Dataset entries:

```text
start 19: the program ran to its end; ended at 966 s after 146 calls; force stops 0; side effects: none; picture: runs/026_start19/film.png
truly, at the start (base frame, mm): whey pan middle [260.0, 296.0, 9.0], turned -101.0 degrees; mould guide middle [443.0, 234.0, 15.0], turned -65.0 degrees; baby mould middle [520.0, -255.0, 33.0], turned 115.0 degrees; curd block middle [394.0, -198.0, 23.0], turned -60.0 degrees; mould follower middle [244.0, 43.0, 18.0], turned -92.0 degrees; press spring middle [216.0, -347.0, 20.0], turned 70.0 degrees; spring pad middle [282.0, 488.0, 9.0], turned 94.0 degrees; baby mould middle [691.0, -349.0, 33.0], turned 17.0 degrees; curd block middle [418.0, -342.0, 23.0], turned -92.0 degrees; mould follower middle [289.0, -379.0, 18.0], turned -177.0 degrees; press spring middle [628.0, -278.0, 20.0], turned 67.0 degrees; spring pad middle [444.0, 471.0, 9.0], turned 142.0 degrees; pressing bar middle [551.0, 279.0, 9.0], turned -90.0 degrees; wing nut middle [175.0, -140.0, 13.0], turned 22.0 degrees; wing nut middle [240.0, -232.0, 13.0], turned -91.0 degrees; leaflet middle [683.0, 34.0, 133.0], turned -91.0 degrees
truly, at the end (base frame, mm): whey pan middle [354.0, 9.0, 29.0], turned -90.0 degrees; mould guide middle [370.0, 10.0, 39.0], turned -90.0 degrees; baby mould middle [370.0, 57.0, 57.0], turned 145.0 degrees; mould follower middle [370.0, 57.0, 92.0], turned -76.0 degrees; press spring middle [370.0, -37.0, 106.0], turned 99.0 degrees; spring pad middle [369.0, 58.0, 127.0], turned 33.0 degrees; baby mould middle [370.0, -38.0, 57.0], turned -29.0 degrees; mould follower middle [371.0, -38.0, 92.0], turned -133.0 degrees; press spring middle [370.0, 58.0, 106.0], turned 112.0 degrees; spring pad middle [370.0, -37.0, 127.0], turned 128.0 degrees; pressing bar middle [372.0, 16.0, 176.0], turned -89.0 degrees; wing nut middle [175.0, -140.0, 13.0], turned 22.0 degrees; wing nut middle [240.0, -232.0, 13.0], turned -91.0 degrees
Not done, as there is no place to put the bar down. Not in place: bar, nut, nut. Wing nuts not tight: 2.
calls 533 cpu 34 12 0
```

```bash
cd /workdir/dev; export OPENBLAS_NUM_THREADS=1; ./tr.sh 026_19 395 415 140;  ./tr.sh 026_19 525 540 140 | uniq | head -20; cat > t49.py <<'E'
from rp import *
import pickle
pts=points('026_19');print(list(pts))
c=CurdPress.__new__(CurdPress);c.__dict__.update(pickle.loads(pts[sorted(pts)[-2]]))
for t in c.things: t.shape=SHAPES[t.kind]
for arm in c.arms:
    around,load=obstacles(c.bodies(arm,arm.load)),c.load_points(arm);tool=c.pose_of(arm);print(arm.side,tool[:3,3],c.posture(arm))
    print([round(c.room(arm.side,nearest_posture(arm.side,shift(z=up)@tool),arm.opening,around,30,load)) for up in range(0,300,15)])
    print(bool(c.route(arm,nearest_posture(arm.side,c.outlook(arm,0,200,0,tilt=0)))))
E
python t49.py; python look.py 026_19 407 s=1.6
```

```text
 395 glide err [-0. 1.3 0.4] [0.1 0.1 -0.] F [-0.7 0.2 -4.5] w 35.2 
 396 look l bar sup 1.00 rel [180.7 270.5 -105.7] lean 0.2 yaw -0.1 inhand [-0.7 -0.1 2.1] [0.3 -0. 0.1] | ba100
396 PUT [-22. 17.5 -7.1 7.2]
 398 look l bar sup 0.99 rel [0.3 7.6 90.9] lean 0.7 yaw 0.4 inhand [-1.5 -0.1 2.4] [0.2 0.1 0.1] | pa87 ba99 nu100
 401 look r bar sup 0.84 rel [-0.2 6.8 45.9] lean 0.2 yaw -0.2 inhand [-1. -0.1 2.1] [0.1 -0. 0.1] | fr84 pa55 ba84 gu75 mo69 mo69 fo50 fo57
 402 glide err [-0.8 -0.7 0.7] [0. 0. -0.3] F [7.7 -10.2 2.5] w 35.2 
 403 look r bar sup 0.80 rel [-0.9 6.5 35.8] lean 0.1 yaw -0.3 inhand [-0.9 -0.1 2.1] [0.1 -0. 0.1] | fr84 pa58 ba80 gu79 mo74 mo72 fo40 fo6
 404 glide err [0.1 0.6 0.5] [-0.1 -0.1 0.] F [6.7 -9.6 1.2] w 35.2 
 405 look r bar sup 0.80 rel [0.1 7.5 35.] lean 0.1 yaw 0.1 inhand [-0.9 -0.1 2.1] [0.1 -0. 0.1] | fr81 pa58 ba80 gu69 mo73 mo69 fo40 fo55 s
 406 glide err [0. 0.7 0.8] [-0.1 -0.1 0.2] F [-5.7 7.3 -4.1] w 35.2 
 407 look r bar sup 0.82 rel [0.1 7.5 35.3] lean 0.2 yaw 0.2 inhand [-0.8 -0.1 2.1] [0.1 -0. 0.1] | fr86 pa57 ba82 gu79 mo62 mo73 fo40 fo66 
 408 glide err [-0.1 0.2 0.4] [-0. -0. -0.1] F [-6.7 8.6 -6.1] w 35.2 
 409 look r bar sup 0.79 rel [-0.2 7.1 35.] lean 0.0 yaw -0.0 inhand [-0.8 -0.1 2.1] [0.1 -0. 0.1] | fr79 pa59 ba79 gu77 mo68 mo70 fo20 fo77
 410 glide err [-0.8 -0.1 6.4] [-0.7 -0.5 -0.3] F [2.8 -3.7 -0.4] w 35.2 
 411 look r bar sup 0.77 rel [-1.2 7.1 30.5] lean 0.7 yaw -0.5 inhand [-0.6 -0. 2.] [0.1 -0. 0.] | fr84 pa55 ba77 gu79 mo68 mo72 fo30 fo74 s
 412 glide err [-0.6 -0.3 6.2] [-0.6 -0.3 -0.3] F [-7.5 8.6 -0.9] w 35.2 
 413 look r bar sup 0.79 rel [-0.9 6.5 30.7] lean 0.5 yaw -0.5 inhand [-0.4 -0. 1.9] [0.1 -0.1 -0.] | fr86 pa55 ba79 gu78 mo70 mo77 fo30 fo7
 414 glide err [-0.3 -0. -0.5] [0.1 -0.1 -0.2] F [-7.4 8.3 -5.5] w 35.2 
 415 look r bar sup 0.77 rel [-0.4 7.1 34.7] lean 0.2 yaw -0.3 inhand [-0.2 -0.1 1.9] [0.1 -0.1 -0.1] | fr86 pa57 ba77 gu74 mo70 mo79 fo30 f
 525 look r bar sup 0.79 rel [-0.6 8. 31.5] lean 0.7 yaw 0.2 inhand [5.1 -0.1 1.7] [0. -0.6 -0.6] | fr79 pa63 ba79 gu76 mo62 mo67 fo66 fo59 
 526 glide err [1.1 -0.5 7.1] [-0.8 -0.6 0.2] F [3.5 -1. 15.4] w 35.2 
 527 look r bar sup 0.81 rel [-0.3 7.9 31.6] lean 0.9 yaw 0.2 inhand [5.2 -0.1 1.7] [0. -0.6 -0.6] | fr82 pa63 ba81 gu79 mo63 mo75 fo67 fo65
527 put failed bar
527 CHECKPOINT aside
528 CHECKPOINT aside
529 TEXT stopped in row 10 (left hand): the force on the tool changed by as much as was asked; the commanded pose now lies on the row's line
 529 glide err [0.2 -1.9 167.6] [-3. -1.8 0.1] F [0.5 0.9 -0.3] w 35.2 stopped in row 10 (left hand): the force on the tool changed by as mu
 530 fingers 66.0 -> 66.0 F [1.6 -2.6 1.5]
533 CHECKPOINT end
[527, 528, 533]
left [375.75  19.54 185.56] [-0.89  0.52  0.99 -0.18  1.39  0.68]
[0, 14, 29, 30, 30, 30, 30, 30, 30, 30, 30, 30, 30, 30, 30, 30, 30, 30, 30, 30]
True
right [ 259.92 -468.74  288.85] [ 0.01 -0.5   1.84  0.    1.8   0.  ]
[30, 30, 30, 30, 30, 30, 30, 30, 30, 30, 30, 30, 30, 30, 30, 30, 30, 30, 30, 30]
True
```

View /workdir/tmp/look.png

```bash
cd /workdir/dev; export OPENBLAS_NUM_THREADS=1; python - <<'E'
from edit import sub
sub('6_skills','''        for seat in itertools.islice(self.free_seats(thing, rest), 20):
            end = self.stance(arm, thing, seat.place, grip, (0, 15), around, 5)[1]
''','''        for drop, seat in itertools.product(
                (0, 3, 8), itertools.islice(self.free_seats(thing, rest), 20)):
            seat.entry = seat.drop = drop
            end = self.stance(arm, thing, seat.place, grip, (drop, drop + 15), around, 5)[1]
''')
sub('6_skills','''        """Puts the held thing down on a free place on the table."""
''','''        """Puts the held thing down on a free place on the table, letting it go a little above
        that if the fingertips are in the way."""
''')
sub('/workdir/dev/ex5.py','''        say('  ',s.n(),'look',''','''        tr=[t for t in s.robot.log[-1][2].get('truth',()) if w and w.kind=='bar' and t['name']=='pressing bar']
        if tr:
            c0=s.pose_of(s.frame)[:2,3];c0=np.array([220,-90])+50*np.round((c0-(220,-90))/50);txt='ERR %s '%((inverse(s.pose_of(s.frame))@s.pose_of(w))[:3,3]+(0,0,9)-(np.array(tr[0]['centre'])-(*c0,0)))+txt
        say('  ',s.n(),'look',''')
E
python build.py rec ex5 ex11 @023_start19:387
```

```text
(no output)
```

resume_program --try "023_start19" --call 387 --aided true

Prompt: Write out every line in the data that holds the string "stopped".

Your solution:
529 TEXT stopped in row 10 (left hand): the force on the tool changed by as much as was asked; the commanded pose now lies on the row's line
 529 glide err [0.2 -1.9 167.6] [-3. -1.8 0.1] F [0.5 0.9 -0.3] w 35.2 stopped in row 10 (left hand): the force on the tool changed by as mu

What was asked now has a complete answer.